Насквозь мокрые звери продолжали кружиться в танце, а Байаме играл им:
- У-у-у...
Поворачиваясь и выгибаясь, звери по одному выходили из круга и исчезали с вершины - кенгуру, пингвин, крокодил... Наконец наверху остались только Илья и Байаме.
- Испытание закончилось, - отложил трубу Байаме, - ты прошёл этот путь.
- А как же Гуригуда? Где она? - Илья чувствовал, как по его щекам катятся слёзы.
- Она пролилась дождем, когда несла нас из чрева змея-радуги, - объяснил Байаме. - Видишь эти камни на горе? Вон те, сверкающие? - он указал на кристаллики кварца, блестящие на тропе. - Она была застывший свет и ушла в землю, и скоро снова выйдет из земли теми же камешками.
- Как свет из твоих глаз? - догадался Илья.
Байаме кивнул.
- Ну, хорошо. Нам пора прощаться. Я остаюсь здесь, это моё место, - сказал он, - а тебе пора идти к своим. Хочешь попросить меня о чем-нибудь?

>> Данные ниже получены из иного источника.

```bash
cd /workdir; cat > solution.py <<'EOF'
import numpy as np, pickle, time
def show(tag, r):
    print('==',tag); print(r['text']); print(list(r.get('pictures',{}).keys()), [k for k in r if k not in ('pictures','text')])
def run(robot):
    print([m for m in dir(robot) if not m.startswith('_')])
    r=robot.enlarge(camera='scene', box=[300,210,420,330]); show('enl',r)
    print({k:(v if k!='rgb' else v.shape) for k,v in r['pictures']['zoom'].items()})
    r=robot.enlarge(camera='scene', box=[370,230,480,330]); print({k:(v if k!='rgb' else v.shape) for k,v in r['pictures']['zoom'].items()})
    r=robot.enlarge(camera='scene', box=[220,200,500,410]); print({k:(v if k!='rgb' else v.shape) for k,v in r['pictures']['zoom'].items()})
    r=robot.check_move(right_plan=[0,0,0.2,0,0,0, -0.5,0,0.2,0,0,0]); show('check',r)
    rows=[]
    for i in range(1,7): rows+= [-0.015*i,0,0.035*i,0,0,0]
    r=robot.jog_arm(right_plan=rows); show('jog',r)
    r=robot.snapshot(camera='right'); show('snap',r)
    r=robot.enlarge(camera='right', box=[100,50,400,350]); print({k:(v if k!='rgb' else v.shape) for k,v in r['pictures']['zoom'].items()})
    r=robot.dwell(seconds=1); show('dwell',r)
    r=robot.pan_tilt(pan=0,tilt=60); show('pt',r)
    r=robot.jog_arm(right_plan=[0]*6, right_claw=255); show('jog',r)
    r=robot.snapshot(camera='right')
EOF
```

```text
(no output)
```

- А можно попросить тебя о чуде? - решился Илья. - Моя сестра забыла, как выглядит снег. Ты можешь вызвать для неё несколько снежинок?
- Я? Конечно, нет. Даже если бы захотел. Но змей-радуга может, и даже без твоей просьбы. Ты его изрядно разозлил. Вот только на нескольких снежинках он не остановится. Скоро вон из того серого облака за горой посыплется много снега, целая снежная буря. Твоя сестра... - Байаме встал и всмотрелся вдаль, - идёт с родителями по той стороне горы. Им ещё далеко до вершины, им ведь не помогают наши предки, матушка Мутинга и Гуригуда, - он подмигнул Илье. - Они уже замерзают на ветру, а уж когда пойдёт снег... - он умолк.
- Я побегу к ним! - вскочил Илья.
- Стой, сумасшедший, ты куда? - Байаме поймал его за рукав.
- К ним навстречу!
- И чем ты им поможешь, если встретишь? Теплой одежды у тебя нет, по воздуху ты их перенести не можешь...
- Спасатели! Я вернусь в лагерь и вызову спасателей с вертолётом.
- О, вот это уже лучше. Только помни - в горах не беги, горы этого не любят. - Байаме бросил взгляд глаз-маяков вверх, в синеву неба, и оттуда полыхнула молния. - Прощай! Помни - ты можешь приходить сюда, когда захочешь. Твоё племя всегда примет тебя. Помни, какого ты тотема.
- Прощай! - быстро обнял его Илья и стараясь не бежать, стал спускаться с вершины.
Обратный путь - девять километров, вспомнил он вчерашние слова отца. Дорога простая, спокойно вниз. За сколько он сможет ее пройти, часа за два? А спасатели - о, только бы они были на месте, но они же должны быть на месте, но за сколько времени они соберутся, они должны быстро собраться, они всегда должны быть готовы к выезду, к вылету - мы же полетим на вертолёте. Но как мы разыщем моих родных? А если пойдёт снег? Их занесёт снегом, и они заснут и замерзнут.
Илья вздрогнул - от порыва холодного ветра и от ужасов, которые успел навоображать. И прибавил шагу, едва не побежал.
Дорога, пологим серпантином петлявшая вдоль горы, была теперь довольно широкой, даже колея на земле виднелась.
- Ой, - вскрикнул Илья, когда за очередным поворотом дороги врезался в человека в мятой шляпе, склонившегося над растением у дороги.
- Осторожно, молодой человек, - сказал мужчина, поднимаясь на ноги. Рядом с ним у обочины дороги стояла запряженная в повозку лошадь, - вы погубите образцы дикой флоры.